Deißner: Die KfW übernimmt hauptsächlich die Funktion des Kapitalgebers, der Lead-Investor muss sich klar in der Unternehmensbetreuung engagieren. Dabei ist uns bewusst, dass sich aus den ständig verändernden Markt- und Produktentwicklungen Anpassungen bei der Strategie und den gesetzten Zielen ergeben können. Mit dem Lead-Investor analysieren wir die Veränderungen, die hierfür erforderlichen Entscheidungen und Maßnahmen werden gemeinsam mit allen Beteiligten getroffen.

VC Magazin: Was sind klassische Wachstumsherausforderungen, mit denen Start-ups sich schwertun? Wo drückt der Schuh am meisten?

Binnenbrücker: Die jungen Unternehmen unterschätzen sehr häufig die Struktur. Sie wachsen schnell und wild, aber wenn die Entwicklung dann einmal eine Delle nimmt, sind sie nicht vorbereitet. Dann müssen überall Strukturen wieder eingezogen werden. Das Wachstum des Unternehmens und das des Teams müssen immer im Einklang zueinander stehen. Das bedeutet übrigens auch, sich rechtzeitig Verstärkung an Bord zu holen. Hier agieren wie als Sparringspartner und helfen den Unternehmen, sich von Beginn an auf das Wachstum vorzubereiten.
Deißner: Eine weitere Herausforderung für Start-ups liegt darin, sich rechtzeitig und vorausschauend um die weitere Unternehmensfinanzierung zu kümmern. Kapitalstarke Investoren an Bord können schwierige Phasen auch einmal überbrücken. Oft werden die Schwierigkeiten beim Einwerben von frischem Kapital aber unterschätzt, denn außer für die absoluten Highflyer ist es für junge Technologieunternehmen bei der momentanen Marktlage nicht einfach Kapital einzuwerben. Wichtig ist es daher für die Verantwortlichen, sich frühzeitig mit dem Thema auseinanderzusetzen, um Verzögerungen bei der Finanzierung und damit der Entwicklung des Unternehmens insgesamt zu vermeiden.

VC Magazin: Wie groß ist bei Ihnen der Spielraum für eine solche Überbrückungsphase?
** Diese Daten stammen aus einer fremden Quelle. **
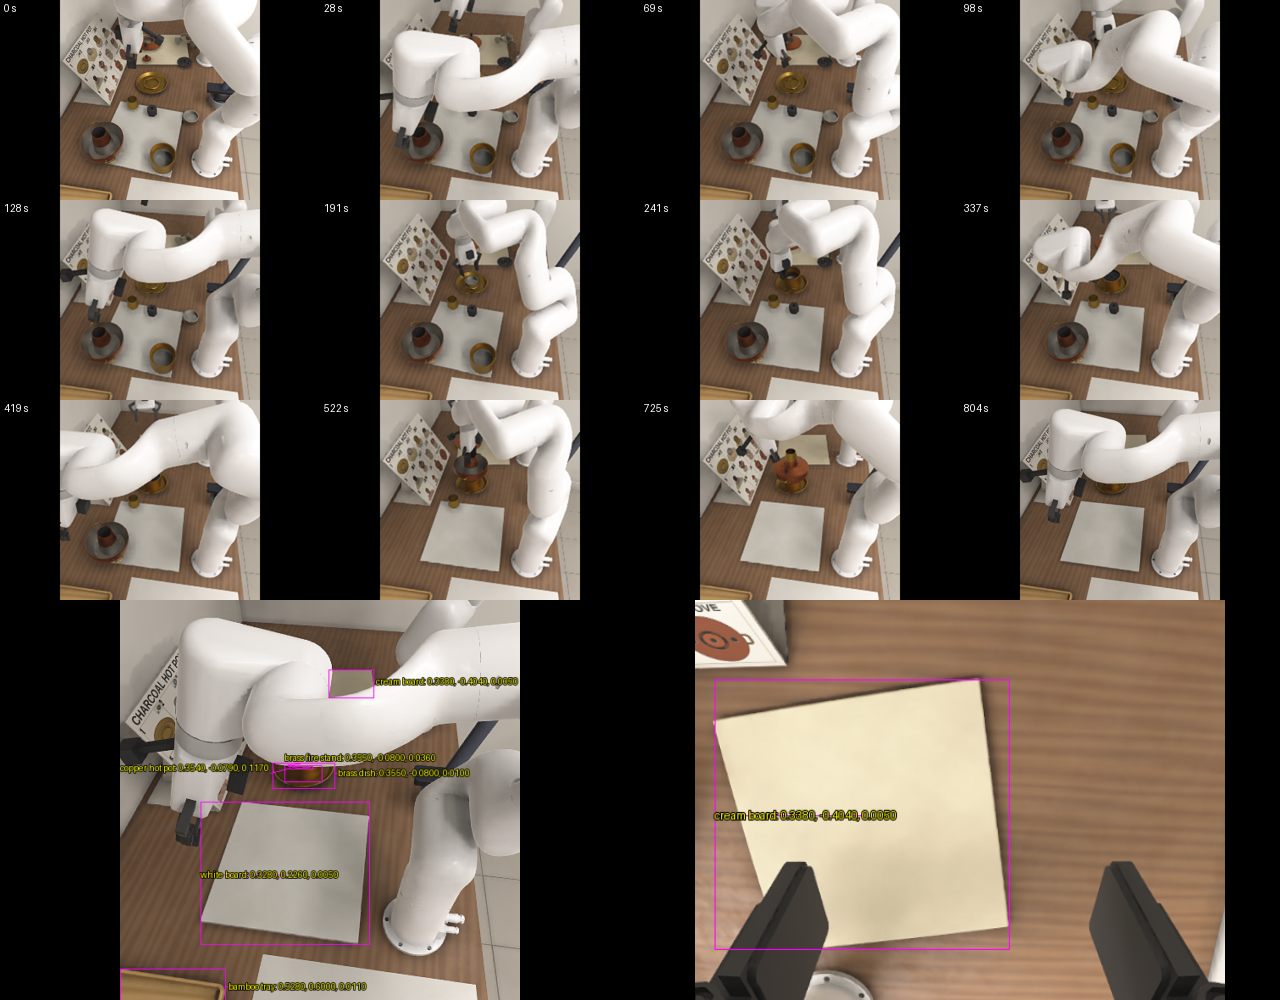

Binnenbrücker: Das hängt natürlich auch von der Höhe des Betrags ab, der benötigt wird, und von der Performance des Unternehmens. Bislang konnten wir das immer recht gut darstellen.
Deißner: Die KfW investiert ja Kapital aus dem ERP-Startfonds, deswegen können wir sehr weit vorne in der Unternehmensentwicklung in frühen Phasen ansetzen. Wir wissen aber auch, dass es in der weiteren Entwicklung immer wieder Phasen gibt, in denen nicht alles nach Plan abläuft, und es folgt auch nicht immer die eine Finanzierungsrunde nahtlos auf die andere. Hier beweisen wir, dass wir ein verlässlicher Partner sind, und bringen die nötigen finanziellen Mittel mit, um auch in diesen Phasen zu unseren Portfoliounternehmen zu stehen.